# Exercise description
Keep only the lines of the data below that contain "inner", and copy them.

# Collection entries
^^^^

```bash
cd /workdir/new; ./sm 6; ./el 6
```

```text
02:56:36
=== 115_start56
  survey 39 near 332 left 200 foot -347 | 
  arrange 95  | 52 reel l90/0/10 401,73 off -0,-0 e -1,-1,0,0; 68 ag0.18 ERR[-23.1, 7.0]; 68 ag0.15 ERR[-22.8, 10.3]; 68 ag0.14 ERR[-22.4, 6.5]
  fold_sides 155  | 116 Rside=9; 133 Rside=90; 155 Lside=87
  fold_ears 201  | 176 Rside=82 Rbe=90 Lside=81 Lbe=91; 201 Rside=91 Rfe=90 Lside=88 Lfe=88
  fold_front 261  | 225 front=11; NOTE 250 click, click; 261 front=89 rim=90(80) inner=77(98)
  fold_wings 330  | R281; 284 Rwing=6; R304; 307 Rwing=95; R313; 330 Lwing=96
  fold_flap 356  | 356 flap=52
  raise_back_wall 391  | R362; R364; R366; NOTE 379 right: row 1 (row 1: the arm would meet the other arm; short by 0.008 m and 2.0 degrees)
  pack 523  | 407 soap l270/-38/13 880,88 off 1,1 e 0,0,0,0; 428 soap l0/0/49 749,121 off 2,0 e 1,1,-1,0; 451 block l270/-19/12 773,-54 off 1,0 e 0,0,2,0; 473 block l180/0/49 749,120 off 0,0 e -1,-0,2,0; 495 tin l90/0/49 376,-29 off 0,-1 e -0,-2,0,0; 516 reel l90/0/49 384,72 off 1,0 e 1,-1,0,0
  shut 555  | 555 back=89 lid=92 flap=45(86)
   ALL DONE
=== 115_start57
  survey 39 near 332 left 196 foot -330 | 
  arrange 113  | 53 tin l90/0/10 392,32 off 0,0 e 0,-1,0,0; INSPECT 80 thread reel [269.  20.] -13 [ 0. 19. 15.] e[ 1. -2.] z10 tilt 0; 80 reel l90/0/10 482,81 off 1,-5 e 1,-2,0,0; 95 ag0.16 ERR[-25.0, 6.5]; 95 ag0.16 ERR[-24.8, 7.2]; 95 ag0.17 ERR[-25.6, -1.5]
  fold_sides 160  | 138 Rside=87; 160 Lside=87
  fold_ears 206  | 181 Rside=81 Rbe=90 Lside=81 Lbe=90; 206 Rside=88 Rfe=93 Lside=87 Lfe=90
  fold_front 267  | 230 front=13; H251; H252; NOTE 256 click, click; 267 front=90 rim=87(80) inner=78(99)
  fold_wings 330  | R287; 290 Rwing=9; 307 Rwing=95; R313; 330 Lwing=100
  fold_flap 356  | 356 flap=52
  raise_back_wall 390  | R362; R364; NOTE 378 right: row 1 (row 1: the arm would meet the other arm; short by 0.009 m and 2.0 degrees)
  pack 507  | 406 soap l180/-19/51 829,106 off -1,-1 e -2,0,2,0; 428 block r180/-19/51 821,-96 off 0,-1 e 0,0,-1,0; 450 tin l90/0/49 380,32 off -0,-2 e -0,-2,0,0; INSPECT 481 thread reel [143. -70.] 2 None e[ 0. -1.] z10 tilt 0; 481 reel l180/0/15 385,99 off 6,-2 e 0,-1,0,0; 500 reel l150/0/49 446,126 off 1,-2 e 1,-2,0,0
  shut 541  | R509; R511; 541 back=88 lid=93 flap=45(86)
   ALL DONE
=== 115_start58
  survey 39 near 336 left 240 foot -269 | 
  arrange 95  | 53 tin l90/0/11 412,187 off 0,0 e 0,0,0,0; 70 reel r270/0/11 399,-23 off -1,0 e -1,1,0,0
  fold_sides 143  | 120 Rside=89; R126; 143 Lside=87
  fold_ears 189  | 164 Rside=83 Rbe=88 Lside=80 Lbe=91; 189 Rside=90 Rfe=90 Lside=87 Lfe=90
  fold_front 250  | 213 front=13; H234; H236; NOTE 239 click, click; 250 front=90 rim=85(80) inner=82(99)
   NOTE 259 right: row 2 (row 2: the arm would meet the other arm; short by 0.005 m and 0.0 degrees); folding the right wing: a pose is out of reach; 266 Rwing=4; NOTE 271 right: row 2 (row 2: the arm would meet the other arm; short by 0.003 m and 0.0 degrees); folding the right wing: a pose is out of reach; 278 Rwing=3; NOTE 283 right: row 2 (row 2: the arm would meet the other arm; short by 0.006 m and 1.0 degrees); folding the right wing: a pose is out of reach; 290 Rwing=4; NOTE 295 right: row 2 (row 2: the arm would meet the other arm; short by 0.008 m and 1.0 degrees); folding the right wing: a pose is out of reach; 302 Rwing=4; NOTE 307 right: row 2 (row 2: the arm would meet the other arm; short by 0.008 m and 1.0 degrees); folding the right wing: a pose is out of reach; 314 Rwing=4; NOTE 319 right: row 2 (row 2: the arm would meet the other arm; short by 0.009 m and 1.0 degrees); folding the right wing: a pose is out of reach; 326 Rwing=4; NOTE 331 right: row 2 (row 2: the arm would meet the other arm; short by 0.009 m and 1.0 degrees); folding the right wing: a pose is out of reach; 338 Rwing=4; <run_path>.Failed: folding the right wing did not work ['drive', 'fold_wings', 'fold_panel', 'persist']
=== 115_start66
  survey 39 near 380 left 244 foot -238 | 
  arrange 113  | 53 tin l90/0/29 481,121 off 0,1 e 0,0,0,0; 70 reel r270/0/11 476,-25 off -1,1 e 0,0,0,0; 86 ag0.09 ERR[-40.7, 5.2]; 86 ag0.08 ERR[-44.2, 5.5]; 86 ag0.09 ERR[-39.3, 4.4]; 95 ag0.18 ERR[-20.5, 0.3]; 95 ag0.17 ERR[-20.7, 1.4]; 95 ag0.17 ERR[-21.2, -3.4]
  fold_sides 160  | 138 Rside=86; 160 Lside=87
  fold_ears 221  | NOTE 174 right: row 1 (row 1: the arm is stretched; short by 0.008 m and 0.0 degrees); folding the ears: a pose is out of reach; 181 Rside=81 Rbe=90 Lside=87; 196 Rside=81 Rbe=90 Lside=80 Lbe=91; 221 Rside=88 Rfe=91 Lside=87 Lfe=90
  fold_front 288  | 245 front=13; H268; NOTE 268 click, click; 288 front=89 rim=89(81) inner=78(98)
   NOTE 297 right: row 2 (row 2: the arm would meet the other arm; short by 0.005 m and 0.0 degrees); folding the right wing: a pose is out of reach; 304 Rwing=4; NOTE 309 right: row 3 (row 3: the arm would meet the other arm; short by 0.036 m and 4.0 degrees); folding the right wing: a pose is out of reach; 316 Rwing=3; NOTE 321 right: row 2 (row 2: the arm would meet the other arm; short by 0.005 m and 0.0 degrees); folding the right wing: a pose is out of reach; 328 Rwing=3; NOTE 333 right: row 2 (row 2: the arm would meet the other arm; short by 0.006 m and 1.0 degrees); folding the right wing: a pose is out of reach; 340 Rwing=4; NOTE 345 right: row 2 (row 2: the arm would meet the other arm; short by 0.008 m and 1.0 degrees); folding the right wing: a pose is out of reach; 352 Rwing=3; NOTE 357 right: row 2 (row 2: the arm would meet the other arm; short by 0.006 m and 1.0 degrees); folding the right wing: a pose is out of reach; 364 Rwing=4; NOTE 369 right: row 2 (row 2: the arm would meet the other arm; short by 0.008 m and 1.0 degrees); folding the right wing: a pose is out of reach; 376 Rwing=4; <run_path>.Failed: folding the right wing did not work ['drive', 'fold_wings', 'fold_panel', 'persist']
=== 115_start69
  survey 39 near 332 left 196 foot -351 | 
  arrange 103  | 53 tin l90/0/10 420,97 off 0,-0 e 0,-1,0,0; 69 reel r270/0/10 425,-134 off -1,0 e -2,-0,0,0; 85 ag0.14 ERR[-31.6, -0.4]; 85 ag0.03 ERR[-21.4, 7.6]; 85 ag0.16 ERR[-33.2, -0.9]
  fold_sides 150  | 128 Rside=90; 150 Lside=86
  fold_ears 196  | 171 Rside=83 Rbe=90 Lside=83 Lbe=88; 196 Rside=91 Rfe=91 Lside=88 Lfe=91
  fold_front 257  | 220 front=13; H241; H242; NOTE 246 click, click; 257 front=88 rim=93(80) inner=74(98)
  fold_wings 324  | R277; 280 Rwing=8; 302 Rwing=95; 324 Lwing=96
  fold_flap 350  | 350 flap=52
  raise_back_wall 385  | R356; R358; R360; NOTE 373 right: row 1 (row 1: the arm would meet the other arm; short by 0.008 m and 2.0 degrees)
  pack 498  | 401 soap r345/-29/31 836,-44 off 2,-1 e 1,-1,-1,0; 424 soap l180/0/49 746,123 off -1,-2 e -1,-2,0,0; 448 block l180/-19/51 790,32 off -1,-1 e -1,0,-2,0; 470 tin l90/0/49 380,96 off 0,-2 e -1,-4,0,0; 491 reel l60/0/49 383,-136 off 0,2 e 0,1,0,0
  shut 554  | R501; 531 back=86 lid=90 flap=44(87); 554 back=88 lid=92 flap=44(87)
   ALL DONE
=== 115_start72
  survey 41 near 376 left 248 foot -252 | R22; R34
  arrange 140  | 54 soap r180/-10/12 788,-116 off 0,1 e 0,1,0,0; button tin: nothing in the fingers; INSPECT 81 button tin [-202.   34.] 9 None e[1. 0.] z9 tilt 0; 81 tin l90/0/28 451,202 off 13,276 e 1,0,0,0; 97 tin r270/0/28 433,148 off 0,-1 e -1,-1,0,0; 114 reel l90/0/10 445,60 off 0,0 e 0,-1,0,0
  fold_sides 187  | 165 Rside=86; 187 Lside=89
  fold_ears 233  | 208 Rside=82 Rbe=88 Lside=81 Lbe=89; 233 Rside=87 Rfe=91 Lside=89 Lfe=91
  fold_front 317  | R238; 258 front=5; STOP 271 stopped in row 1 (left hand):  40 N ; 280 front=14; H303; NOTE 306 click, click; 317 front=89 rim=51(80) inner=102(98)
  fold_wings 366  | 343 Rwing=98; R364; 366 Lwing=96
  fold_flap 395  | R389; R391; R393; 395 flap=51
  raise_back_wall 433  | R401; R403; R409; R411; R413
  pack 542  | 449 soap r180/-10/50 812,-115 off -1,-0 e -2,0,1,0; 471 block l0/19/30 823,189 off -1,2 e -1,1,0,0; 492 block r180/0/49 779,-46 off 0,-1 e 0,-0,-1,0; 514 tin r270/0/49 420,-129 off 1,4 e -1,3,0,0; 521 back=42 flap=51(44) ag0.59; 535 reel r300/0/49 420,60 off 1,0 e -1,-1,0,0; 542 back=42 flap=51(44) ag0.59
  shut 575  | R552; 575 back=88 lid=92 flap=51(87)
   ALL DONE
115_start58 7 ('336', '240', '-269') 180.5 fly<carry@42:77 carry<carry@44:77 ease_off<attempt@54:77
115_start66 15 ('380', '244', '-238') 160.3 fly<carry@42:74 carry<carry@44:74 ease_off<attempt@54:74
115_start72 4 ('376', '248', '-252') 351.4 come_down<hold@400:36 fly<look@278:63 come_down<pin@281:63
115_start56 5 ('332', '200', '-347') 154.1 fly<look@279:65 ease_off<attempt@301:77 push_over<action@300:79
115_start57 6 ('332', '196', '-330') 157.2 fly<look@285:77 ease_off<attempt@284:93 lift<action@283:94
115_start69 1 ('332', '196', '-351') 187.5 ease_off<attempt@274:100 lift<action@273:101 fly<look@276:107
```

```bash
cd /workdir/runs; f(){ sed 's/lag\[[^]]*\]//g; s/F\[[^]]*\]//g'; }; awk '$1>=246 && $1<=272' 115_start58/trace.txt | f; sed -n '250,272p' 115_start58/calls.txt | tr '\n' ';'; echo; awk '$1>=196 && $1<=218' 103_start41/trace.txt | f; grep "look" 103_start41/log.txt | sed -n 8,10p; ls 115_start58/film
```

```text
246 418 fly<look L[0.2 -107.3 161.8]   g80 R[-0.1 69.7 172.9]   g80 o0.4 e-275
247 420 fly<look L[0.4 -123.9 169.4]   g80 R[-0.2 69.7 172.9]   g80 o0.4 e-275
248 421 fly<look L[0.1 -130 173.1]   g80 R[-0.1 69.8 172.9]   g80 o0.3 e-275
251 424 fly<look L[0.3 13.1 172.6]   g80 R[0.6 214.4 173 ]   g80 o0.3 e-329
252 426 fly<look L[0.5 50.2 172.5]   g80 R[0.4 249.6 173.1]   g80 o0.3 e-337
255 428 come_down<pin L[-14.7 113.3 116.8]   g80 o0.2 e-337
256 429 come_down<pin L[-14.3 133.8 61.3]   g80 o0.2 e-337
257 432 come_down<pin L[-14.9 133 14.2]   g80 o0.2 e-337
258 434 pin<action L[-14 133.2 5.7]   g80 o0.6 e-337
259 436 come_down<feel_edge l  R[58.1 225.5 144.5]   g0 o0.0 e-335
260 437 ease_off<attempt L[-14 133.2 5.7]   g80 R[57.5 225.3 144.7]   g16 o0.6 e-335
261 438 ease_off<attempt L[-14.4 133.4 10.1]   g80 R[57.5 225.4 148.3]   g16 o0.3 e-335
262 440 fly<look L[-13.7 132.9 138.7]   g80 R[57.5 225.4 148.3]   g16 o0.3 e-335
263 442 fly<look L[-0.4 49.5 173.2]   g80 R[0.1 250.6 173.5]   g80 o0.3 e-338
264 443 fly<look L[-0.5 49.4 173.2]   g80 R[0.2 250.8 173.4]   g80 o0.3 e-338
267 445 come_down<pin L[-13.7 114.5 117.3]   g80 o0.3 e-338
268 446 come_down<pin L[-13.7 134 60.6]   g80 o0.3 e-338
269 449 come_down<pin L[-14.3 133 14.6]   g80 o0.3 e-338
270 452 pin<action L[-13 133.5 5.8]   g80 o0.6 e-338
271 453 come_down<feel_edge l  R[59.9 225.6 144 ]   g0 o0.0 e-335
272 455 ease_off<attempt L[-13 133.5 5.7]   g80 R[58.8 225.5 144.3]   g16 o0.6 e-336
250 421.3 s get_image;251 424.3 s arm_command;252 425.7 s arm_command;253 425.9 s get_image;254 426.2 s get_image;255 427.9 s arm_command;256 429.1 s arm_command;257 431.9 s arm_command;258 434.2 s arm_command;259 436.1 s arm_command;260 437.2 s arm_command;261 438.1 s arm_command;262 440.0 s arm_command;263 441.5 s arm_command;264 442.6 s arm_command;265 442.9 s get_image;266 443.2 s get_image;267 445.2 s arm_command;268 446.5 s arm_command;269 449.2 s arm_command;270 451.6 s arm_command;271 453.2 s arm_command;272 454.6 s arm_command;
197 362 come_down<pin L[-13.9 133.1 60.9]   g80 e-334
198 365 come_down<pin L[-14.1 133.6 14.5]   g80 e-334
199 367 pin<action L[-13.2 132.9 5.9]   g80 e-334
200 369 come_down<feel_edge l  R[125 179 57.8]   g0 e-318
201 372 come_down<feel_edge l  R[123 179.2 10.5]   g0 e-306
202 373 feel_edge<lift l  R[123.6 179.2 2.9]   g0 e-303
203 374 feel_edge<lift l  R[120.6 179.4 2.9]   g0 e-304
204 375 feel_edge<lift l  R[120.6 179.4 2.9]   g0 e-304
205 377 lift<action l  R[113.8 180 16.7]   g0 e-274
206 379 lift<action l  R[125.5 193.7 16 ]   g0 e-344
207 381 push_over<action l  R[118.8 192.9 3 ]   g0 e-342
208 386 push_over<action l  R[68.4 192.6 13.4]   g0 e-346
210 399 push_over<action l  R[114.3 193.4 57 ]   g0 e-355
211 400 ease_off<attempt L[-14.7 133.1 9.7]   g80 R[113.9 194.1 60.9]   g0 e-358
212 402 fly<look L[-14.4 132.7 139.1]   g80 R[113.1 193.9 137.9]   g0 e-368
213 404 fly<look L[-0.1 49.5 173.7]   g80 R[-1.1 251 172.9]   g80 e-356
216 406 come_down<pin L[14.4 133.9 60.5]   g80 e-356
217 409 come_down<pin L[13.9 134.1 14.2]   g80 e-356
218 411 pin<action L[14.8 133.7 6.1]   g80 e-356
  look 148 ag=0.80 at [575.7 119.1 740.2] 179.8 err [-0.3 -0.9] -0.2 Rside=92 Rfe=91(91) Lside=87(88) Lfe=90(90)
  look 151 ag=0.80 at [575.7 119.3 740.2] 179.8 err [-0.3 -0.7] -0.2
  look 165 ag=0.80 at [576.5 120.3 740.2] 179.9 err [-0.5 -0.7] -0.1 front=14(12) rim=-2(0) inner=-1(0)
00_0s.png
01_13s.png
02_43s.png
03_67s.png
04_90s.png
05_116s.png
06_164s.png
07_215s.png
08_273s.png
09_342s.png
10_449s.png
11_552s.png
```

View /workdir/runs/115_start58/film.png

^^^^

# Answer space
  fold_front 261  | 225 front=11; NOTE 250 click, click; 261 front=89 rim=90(80) inner=77(98)
  fold_front 267  | 230 front=13; H251; H252; NOTE 256 click, click; 267 front=90 rim=87(80) inner=78(99)
  fold_front 250  | 213 front=13; H234; H236; NOTE 239 click, click; 250 front=90 rim=85(80) inner=82(99)
  fold_front 288  | 245 front=13; H268; NOTE 268 click, click; 288 front=89 rim=89(81) inner=78(98)
  fold_front 257  | 220 front=13; H241; H242; NOTE 246 click, click; 257 front=88 rim=93(80) inner=74(98)
  fold_front 317  | R238; 258 front=5; STOP 271 stopped in row 1 (left hand):  40 N ; 280 front=14; H303; NOTE 306 click, click; 317 front=89 rim=51(80) inner=102(98)
  look 165 ag=0.80 at [576.5 120.3 740.2] 179.9 err [-0.5 -0.7] -0.1 front=14(12) rim=-2(0) inner=-1(0)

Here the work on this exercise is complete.